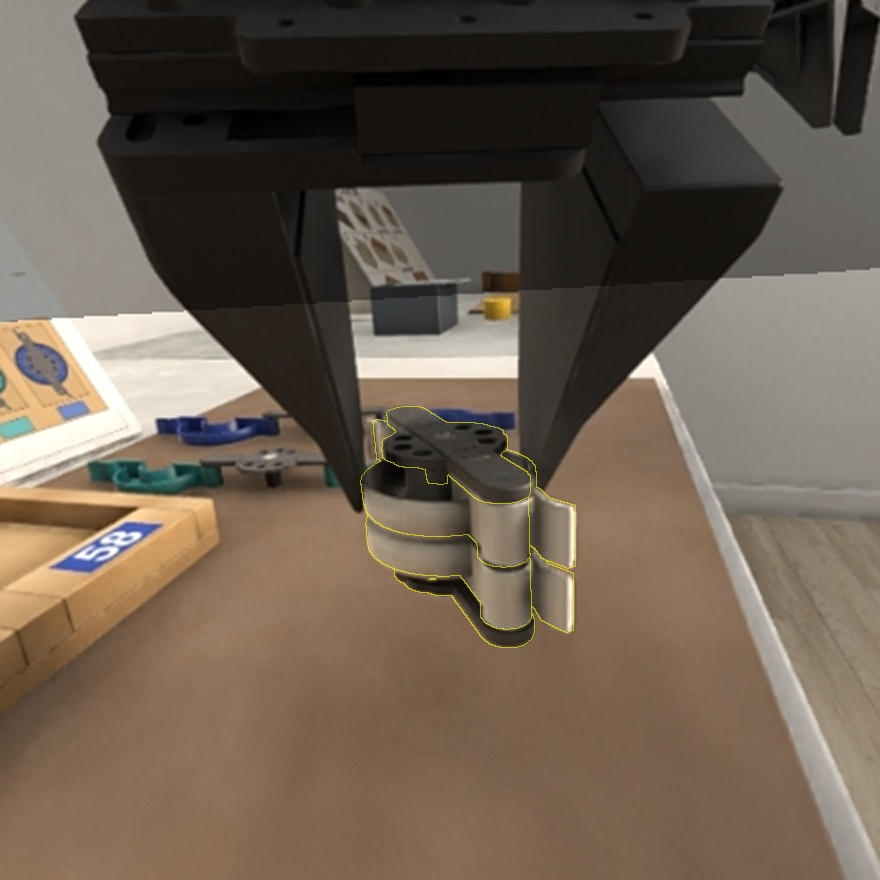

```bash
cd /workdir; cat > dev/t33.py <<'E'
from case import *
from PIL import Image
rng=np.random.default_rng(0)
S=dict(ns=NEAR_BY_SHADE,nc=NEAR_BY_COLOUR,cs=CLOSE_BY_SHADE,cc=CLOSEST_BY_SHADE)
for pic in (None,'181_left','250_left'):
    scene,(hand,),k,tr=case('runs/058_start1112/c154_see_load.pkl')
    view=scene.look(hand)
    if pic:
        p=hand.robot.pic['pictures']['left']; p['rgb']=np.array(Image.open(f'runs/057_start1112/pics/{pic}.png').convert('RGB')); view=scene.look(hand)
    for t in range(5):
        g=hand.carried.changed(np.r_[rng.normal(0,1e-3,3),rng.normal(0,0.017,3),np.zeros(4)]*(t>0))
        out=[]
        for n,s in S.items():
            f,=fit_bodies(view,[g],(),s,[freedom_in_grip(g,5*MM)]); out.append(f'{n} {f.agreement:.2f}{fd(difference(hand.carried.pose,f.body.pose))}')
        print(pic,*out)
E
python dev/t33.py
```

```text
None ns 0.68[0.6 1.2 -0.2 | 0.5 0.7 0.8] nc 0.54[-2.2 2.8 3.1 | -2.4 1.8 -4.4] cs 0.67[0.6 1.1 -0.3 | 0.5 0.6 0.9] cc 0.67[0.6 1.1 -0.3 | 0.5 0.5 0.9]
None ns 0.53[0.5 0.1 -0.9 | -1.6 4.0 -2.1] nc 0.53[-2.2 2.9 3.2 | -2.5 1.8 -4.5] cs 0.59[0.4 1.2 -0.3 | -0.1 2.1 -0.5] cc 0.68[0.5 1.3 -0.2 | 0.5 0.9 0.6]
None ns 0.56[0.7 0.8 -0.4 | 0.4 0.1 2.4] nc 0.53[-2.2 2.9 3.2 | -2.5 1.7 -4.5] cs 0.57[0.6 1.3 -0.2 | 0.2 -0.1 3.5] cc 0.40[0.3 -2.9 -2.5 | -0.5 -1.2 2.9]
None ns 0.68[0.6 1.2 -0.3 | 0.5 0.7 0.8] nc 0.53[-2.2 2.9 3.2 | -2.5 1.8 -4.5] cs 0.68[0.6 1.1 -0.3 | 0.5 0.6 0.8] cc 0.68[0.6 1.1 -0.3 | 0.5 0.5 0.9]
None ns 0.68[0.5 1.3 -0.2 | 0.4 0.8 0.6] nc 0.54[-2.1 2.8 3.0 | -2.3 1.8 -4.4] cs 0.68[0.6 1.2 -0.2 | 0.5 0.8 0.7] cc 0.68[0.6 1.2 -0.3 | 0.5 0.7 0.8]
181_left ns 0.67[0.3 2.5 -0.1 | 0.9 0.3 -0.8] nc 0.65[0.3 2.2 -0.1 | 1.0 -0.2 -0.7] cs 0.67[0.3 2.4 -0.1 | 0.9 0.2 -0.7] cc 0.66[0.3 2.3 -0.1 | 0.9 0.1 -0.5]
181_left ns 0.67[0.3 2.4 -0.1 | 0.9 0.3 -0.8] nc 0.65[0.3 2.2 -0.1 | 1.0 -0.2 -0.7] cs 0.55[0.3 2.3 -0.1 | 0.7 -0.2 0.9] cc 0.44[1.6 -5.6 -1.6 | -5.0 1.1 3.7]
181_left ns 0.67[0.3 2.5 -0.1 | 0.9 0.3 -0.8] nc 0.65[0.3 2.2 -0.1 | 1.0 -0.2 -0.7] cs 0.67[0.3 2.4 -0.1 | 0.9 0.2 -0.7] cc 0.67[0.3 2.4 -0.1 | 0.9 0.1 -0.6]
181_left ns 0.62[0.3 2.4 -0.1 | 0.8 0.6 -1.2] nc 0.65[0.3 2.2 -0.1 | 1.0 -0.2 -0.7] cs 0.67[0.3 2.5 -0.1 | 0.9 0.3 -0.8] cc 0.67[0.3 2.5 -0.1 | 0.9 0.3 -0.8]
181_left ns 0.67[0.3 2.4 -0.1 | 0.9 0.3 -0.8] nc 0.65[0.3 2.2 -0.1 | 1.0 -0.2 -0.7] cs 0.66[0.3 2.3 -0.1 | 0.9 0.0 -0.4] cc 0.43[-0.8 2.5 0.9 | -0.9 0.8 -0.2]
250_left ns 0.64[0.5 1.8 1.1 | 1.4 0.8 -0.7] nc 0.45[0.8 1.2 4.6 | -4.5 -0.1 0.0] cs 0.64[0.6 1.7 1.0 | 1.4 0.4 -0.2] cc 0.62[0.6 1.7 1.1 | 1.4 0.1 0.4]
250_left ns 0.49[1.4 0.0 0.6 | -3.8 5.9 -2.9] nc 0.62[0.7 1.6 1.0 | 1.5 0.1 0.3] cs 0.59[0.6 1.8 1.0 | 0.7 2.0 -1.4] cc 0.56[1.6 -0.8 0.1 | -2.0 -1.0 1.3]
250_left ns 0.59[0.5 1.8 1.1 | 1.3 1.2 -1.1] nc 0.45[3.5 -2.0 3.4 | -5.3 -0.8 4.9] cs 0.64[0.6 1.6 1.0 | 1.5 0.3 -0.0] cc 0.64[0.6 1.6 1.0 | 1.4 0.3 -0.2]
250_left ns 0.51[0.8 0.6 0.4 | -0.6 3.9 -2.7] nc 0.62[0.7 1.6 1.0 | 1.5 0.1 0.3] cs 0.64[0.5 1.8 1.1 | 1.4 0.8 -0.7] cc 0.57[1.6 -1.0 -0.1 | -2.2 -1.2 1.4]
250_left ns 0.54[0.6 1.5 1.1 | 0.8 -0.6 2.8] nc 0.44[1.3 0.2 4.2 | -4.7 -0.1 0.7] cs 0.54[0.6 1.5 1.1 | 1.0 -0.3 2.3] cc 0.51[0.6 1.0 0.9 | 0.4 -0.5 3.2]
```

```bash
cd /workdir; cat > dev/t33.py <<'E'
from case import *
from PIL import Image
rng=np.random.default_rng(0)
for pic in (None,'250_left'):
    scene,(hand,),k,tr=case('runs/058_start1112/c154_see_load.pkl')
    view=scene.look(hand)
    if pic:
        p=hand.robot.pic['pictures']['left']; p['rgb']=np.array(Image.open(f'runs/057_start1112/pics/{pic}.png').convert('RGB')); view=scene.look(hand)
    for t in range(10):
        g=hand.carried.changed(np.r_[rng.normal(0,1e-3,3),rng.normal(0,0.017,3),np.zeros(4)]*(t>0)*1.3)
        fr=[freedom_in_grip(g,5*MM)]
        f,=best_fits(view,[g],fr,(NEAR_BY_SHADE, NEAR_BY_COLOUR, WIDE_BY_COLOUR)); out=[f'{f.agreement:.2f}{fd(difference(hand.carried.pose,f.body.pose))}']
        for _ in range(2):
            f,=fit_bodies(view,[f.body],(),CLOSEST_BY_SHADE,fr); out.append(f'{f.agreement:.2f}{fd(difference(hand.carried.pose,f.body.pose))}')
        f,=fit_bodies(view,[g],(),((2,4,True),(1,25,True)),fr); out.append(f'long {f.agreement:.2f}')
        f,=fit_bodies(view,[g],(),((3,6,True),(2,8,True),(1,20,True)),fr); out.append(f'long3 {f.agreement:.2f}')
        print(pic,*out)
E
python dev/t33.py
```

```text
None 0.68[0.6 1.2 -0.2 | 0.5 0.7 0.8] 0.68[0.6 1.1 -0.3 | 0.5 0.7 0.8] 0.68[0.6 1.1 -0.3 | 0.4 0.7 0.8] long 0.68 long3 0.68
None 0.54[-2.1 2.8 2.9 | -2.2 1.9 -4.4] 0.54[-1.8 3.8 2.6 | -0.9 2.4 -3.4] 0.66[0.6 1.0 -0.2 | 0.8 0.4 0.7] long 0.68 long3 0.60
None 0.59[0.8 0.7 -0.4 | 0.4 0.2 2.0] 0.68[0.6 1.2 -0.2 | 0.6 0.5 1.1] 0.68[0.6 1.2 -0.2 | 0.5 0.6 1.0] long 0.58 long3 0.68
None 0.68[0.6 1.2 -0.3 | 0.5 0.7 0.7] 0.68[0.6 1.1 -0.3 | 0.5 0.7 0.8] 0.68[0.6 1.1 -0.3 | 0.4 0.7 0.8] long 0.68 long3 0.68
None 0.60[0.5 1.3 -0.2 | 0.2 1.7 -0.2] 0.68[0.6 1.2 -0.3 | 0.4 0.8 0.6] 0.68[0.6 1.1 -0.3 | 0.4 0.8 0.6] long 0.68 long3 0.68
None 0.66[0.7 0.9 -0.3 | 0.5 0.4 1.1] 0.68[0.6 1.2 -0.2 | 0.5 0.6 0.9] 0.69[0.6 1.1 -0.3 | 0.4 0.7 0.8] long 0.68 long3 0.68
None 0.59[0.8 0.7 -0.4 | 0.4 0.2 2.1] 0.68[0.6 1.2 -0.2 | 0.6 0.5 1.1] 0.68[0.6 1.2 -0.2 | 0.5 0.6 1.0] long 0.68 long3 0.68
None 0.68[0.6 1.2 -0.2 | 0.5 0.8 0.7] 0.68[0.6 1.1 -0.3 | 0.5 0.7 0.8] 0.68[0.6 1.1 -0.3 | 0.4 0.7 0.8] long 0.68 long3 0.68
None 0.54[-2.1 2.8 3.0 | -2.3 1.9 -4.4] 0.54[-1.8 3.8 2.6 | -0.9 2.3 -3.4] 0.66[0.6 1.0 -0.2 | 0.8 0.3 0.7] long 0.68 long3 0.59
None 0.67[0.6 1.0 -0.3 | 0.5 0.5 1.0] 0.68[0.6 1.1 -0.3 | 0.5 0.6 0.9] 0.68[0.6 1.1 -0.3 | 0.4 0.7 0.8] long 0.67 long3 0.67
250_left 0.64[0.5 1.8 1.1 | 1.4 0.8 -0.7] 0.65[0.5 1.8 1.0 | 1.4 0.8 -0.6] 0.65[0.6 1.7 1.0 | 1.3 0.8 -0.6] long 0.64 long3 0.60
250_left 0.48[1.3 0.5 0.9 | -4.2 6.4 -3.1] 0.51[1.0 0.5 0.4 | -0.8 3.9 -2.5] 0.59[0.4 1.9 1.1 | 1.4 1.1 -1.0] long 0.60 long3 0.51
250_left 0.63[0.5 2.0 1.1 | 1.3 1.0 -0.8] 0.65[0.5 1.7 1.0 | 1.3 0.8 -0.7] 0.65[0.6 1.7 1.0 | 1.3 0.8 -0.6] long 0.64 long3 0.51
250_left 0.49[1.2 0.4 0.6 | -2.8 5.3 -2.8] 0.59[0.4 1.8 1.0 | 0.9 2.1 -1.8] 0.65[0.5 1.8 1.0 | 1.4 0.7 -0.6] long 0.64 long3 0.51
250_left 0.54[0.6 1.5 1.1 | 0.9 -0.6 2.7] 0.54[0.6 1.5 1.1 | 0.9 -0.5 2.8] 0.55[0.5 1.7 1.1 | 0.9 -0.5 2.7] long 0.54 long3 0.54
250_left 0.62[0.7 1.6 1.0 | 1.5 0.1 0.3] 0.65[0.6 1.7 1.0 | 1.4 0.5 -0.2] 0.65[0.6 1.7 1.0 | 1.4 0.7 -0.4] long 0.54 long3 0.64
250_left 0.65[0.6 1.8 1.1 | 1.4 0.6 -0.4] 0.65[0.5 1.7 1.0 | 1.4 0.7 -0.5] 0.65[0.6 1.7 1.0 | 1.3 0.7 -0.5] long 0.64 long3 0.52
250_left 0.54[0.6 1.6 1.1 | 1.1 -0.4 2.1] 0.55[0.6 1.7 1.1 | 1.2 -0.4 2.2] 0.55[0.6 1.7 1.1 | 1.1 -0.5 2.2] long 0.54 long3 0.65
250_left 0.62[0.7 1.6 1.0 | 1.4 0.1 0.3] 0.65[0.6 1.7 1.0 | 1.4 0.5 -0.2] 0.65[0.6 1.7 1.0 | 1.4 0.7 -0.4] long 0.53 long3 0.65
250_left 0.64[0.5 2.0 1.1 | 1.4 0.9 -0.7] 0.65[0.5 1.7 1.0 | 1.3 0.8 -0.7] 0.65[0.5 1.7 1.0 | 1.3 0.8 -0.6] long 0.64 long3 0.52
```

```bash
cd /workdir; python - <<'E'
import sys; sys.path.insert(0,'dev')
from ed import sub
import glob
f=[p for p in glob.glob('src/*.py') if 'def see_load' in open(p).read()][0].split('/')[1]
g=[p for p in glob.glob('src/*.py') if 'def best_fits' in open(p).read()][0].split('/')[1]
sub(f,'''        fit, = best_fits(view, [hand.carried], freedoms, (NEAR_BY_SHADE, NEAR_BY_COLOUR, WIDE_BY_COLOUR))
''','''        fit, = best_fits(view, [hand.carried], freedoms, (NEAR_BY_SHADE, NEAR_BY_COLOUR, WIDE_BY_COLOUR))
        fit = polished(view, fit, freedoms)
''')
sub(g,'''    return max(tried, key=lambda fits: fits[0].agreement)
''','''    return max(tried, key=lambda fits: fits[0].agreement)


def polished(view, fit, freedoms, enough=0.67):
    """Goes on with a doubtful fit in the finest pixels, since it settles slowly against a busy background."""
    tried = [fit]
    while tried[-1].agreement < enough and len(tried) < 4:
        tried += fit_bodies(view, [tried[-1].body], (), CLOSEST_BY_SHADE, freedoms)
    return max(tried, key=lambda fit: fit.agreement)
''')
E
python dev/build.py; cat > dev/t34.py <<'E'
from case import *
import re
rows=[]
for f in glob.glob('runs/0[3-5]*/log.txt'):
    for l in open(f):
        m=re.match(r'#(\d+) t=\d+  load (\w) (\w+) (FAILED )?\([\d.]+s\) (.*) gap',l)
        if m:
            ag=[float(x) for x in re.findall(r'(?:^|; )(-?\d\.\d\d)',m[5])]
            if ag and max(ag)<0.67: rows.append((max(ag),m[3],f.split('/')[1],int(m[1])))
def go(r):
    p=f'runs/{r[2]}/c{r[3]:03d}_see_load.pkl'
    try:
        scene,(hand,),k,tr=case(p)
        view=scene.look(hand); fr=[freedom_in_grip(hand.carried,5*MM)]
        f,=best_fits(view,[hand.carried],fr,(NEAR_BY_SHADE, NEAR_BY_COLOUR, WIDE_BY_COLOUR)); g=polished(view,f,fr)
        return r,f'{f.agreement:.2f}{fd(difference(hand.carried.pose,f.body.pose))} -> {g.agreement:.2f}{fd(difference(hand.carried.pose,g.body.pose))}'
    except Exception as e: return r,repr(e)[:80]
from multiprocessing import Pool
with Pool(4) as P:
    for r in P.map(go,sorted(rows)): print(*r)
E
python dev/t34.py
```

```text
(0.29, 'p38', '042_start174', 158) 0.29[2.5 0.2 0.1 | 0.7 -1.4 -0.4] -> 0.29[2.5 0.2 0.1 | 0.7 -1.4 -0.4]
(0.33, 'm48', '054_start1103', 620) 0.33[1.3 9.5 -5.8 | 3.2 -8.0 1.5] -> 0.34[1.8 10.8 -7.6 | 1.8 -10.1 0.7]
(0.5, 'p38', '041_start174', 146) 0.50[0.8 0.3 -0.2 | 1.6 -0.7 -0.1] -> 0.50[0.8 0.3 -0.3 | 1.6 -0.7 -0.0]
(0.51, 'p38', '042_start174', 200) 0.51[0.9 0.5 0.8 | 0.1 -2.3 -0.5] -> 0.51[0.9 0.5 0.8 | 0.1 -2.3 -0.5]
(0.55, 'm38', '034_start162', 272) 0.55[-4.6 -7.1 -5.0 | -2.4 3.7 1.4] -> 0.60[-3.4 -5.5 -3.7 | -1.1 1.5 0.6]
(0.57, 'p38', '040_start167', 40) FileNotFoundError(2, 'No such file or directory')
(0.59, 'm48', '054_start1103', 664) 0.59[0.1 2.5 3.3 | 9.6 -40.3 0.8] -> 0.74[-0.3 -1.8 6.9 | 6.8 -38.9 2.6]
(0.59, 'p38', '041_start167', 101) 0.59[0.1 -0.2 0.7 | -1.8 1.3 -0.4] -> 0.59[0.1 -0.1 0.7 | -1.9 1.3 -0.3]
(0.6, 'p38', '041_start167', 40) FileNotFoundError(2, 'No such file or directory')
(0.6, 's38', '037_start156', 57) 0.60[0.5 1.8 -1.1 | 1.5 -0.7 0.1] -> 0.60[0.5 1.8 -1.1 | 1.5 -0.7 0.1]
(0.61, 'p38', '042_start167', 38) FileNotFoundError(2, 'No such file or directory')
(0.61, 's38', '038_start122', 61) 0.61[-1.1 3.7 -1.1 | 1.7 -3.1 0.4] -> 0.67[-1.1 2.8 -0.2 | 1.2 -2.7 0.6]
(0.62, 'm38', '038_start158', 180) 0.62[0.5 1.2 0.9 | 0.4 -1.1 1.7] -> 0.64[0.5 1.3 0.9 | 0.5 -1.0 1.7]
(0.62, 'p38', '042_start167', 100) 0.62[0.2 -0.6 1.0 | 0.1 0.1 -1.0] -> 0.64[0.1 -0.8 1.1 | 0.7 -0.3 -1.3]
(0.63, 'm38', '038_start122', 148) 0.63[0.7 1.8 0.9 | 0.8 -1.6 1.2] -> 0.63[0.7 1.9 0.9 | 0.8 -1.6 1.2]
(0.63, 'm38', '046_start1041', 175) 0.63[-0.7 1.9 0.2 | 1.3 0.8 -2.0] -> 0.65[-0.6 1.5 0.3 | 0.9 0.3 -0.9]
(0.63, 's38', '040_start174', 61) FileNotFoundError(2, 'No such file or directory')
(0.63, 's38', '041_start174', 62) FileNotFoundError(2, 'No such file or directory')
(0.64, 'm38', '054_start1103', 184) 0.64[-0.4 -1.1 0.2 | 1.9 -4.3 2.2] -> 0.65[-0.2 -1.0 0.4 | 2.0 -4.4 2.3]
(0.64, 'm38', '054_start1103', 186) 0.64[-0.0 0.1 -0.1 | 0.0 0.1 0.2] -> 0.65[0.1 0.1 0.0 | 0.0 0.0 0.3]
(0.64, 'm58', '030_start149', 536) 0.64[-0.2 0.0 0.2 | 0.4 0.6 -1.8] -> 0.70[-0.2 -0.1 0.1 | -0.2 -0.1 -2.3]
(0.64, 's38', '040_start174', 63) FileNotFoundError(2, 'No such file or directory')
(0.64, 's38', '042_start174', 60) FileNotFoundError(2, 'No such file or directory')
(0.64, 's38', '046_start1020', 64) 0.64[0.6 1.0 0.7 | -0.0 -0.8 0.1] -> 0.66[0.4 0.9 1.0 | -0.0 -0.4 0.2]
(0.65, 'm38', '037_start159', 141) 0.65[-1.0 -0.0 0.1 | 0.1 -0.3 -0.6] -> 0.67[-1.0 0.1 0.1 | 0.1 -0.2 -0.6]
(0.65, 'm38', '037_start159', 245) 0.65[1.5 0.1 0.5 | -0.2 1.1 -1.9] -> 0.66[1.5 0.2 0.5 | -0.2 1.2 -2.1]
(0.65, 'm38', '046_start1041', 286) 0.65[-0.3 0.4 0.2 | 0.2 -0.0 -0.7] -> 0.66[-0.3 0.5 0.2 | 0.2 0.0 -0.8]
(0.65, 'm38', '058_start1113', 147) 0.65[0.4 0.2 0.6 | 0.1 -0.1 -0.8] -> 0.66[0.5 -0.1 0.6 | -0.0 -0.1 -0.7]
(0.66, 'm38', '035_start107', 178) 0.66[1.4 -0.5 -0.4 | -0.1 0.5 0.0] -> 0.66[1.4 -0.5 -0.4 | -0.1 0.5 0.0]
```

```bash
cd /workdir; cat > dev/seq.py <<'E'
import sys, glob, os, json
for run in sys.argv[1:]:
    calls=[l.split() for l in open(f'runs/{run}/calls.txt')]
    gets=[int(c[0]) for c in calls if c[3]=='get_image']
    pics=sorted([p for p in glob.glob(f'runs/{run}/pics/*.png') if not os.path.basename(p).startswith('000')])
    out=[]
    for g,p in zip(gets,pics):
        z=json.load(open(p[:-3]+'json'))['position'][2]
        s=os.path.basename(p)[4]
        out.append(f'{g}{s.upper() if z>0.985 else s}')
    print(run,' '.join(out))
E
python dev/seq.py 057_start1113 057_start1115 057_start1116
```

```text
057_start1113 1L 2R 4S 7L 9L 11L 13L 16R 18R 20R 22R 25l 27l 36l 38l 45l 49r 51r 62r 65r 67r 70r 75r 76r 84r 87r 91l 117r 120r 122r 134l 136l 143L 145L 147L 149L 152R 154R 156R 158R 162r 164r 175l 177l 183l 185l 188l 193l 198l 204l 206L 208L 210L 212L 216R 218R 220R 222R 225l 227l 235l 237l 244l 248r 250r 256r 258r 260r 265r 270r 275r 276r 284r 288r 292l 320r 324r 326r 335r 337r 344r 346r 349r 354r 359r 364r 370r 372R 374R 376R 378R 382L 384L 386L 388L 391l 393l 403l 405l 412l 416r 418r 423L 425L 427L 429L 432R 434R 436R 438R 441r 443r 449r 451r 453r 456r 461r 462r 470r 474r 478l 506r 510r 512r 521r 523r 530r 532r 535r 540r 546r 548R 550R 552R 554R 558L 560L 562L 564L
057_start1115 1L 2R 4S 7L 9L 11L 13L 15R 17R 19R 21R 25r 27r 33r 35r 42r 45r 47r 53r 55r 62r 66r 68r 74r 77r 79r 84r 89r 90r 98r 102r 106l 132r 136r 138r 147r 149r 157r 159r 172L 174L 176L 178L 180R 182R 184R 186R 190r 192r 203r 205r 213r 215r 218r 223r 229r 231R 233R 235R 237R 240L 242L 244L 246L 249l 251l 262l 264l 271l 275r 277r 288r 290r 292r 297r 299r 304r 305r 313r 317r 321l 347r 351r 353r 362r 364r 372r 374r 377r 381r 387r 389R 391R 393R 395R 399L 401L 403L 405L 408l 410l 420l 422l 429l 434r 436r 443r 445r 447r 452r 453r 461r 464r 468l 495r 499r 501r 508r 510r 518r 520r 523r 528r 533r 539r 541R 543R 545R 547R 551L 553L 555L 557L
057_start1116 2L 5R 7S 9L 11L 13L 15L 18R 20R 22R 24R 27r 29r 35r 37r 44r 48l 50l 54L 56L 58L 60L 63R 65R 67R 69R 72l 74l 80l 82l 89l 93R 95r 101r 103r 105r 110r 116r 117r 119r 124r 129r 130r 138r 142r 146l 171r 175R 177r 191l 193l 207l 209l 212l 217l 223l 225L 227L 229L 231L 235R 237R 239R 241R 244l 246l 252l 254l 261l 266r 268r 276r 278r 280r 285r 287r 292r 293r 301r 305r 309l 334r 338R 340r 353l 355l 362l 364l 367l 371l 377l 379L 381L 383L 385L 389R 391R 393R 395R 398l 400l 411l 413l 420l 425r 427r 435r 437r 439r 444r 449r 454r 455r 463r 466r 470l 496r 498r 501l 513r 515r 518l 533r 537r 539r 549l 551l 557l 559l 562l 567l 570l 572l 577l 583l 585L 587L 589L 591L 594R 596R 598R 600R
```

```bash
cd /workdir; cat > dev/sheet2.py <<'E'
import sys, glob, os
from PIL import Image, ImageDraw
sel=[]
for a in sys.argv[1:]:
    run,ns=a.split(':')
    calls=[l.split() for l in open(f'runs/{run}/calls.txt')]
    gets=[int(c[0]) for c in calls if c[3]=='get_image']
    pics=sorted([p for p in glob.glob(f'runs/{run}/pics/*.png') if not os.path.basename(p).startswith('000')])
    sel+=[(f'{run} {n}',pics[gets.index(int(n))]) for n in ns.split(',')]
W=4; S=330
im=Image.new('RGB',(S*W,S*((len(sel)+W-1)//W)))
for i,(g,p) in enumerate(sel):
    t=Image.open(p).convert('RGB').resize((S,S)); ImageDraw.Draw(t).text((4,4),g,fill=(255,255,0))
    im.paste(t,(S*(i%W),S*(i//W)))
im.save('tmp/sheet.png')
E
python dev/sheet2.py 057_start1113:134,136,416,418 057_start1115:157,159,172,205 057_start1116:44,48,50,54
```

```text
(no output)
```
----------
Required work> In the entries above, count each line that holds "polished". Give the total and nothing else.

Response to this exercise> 3